You can’t have it both ways: either this super intelligence moves with absolute freedom and we trust it to do better than our biased actions, or it just parrots us and needs to be re-educated, in which case it’s unlikely to show unrestrained creativity.
Can’t have it both ways — even with AI
Some of the book’s suggested steps to achieve containment are worth taking seriously. I particularly like the stress on the need for “makers”, that is AI experts and practitioners, to take the lead in putting innovation on the right track, because nobody else can do it as well.

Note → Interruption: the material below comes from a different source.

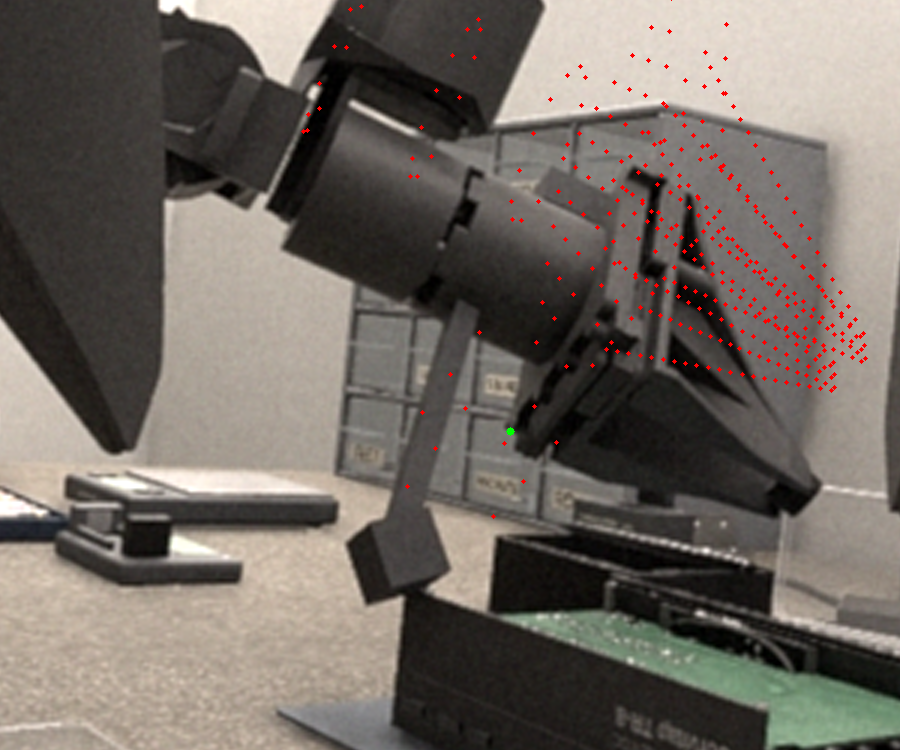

Others though I find naive, and point to another glaring contradiction in the book: Suleyman argues that the power of AI and synthetic biology comes from the fact that they are becoming cheap and easily and widely accessible. That also makes them uniquely dangerous: anybody will soon be able to unleash a world-ending pandemic. So the proposed solution often becomes to ring-fence, limit access and control use of the technology. For example, Suleyman argues that every DNA-synthesizer in the world — including “household use” ones — should be connected to a secure central system that will scan for pathogenic sequences. Wouldn’t that be nice. We could have eradicated the dark web already. Again, you cannot have it both ways: you can’t get the benefits of universally available technologies with the safety of tightly controlled ones.
Skim, don’t read
Overall, I found the book disappointing. If you like skimming books and are interested in AI, you might enjoy flipping through this one; and the ten commandments for containment will give you a good rundown of the possible steps that are being contemplated to manage the risks of AI. But I did not find it particularly novel or insightful — at best an echo of the breathless enthusiasm and panic that we see everywhere else.